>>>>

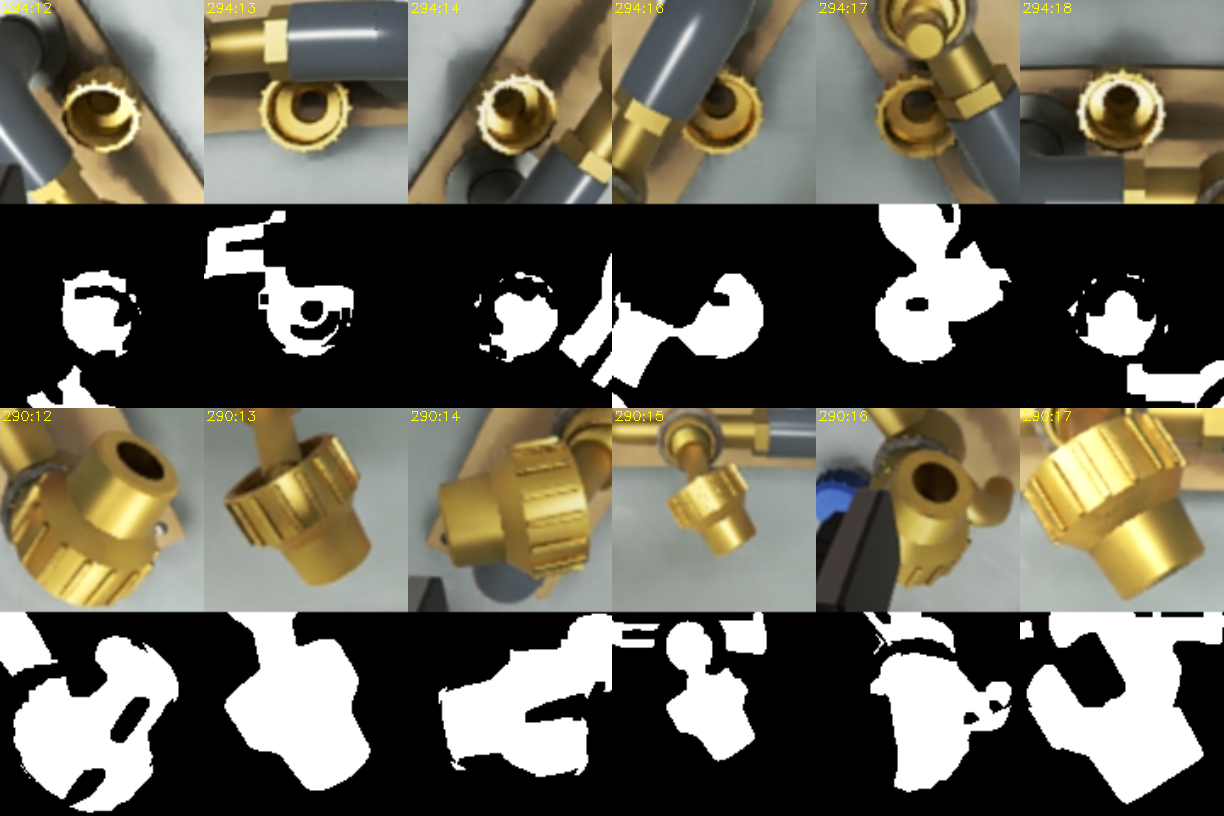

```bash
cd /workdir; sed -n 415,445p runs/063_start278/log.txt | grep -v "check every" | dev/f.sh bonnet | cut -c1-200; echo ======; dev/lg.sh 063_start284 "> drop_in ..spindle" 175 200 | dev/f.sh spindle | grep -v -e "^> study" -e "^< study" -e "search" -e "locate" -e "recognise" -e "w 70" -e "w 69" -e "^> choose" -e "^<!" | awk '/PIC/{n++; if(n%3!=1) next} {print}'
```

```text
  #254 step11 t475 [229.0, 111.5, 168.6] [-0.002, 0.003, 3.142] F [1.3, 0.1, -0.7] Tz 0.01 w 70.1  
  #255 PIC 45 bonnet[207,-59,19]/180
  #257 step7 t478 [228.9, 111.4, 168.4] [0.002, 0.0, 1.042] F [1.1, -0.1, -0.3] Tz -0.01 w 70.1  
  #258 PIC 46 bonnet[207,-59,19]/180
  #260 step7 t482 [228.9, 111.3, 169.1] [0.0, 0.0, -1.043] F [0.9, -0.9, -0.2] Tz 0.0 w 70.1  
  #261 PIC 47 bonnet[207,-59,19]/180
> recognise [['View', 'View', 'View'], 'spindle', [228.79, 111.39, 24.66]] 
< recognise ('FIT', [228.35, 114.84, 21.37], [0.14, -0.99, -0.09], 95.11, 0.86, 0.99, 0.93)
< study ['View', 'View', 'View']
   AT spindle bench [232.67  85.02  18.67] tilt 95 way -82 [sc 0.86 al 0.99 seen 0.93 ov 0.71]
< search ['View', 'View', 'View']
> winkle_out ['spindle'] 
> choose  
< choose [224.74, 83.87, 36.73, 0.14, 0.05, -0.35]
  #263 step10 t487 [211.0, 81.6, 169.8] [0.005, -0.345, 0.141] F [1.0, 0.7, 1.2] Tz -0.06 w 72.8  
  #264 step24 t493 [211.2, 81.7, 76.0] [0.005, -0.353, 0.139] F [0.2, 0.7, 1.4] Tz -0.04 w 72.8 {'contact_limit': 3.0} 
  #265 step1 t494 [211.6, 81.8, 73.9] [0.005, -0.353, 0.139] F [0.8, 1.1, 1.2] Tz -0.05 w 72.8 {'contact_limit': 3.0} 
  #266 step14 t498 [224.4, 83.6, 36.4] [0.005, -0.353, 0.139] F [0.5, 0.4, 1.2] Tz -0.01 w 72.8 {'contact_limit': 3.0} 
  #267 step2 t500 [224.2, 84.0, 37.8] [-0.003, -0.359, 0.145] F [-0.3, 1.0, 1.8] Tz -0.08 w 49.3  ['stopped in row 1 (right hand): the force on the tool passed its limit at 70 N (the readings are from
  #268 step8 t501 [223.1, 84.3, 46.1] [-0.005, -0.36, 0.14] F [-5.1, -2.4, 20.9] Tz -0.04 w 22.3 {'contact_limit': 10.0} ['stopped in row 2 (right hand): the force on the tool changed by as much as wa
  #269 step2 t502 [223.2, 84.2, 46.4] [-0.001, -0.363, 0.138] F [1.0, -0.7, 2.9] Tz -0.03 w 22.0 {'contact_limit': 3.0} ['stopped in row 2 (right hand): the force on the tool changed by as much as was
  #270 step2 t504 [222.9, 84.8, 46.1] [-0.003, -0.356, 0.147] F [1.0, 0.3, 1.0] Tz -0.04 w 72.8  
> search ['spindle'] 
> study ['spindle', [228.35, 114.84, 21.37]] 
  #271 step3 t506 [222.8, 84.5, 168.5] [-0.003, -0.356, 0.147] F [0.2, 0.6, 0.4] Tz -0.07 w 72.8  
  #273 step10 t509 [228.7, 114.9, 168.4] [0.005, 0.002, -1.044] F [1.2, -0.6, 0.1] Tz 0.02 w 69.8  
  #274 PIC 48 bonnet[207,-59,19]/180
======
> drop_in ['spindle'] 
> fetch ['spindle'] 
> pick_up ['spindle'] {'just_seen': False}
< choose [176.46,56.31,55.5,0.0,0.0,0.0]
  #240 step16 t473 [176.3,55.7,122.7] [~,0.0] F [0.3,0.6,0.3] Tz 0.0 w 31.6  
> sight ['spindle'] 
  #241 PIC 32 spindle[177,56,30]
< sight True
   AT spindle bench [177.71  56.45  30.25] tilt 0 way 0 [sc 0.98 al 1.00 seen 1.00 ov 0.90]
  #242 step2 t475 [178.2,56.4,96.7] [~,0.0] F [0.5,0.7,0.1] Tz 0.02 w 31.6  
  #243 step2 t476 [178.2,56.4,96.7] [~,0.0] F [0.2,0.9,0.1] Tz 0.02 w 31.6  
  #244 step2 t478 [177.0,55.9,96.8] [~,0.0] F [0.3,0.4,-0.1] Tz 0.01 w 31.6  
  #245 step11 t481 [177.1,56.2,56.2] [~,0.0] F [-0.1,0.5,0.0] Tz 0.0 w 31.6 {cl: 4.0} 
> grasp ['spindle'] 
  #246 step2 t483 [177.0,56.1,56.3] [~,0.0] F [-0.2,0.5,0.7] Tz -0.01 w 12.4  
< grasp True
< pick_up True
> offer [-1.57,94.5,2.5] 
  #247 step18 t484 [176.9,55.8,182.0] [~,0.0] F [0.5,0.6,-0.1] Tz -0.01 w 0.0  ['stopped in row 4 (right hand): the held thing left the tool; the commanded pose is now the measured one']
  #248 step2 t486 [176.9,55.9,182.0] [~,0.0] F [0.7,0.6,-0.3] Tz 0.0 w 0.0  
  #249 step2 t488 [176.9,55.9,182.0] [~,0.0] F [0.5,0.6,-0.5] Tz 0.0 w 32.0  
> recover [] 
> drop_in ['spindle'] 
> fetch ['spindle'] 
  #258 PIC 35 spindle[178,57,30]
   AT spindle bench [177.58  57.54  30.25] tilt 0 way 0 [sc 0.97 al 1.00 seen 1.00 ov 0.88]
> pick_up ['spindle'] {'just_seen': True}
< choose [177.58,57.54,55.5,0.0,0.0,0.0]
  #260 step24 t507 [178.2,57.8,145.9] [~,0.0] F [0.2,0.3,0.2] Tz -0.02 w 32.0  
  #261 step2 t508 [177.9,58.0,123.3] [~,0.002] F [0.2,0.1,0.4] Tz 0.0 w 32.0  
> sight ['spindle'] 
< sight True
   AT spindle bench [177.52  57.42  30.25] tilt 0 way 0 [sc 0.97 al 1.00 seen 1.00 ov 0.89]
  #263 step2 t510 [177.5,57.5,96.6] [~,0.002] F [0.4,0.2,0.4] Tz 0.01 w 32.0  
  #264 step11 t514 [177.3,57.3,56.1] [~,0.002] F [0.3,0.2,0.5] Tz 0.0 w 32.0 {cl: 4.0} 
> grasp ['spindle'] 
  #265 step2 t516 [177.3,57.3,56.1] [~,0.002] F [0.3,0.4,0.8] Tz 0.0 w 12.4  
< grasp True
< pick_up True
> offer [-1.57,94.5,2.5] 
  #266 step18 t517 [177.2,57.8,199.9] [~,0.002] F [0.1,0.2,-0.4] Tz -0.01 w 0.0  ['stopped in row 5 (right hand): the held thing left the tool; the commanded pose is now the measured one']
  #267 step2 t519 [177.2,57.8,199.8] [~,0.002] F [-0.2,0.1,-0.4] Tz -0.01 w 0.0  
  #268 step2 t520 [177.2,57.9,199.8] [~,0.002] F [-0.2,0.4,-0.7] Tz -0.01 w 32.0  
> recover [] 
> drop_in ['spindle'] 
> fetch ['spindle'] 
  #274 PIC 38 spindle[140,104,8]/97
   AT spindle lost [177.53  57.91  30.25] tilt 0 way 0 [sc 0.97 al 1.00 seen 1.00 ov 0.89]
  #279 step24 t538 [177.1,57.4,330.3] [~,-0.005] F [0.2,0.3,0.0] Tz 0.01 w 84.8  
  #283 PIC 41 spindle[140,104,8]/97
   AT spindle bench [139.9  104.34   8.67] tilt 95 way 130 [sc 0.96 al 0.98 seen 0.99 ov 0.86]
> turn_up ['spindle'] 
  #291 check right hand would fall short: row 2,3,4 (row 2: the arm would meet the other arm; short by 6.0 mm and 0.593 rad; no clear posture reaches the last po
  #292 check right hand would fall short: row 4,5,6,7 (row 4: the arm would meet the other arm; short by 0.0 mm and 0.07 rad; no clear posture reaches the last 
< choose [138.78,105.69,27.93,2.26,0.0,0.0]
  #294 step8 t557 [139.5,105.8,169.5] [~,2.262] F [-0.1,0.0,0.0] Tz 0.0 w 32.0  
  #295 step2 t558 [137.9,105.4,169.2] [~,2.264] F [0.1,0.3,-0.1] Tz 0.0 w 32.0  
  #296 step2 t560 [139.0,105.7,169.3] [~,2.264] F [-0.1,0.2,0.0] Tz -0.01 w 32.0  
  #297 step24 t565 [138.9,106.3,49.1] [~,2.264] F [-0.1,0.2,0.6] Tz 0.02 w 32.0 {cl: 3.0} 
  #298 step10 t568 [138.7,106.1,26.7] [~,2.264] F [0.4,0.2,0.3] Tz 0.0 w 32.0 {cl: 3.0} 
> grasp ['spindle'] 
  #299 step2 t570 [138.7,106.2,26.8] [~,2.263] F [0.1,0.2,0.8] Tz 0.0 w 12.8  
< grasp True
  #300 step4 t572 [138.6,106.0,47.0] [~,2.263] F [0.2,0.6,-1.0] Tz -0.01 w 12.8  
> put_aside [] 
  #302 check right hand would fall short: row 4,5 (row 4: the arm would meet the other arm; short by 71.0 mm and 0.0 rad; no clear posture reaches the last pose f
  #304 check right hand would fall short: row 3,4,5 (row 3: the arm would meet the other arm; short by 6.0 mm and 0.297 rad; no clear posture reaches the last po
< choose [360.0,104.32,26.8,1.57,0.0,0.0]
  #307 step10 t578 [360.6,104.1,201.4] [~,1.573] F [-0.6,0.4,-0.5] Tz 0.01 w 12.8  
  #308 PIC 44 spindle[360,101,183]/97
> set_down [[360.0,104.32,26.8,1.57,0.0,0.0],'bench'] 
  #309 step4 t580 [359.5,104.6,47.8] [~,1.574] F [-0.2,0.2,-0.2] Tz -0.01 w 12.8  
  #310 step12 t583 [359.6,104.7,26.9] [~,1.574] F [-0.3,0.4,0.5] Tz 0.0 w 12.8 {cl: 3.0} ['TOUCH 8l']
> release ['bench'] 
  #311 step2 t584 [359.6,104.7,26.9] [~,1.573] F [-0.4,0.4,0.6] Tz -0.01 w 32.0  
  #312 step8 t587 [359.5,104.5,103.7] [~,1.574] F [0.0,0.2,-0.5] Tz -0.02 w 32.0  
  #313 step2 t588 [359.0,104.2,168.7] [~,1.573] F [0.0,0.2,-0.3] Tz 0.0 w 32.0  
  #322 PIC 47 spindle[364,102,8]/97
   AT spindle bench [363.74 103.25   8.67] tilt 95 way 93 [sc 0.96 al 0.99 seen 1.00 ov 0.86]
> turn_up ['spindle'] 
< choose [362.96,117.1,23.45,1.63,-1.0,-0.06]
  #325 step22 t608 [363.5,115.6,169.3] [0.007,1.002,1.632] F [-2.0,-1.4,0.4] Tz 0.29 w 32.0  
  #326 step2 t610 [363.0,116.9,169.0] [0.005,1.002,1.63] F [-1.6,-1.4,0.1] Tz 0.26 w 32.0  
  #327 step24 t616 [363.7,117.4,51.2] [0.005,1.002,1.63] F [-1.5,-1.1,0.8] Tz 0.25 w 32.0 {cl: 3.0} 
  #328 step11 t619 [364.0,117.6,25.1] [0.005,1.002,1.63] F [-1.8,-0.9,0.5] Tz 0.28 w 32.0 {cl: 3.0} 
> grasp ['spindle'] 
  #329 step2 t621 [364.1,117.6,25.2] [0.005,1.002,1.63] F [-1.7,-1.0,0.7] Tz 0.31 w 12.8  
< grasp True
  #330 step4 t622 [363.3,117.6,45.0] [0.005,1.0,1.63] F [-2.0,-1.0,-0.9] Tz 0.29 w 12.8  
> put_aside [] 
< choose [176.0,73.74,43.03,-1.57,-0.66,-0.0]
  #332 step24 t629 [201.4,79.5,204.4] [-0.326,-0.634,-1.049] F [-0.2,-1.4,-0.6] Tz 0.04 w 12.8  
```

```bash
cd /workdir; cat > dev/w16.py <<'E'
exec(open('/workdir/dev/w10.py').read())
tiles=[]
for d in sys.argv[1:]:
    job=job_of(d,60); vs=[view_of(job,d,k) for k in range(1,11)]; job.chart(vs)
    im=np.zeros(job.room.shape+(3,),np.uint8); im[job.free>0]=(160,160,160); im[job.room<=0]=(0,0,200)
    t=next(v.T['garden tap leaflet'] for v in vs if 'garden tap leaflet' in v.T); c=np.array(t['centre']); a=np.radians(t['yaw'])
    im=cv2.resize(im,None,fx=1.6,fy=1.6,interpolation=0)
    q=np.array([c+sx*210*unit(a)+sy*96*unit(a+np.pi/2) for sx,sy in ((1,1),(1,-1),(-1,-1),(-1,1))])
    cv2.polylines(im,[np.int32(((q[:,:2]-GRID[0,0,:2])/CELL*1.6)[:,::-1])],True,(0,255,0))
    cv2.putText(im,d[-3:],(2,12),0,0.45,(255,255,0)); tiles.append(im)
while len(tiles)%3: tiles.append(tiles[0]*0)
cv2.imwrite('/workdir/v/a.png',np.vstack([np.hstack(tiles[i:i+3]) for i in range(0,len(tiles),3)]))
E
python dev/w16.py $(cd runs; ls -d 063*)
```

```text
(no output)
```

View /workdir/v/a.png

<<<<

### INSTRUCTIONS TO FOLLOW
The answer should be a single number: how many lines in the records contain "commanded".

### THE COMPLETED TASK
2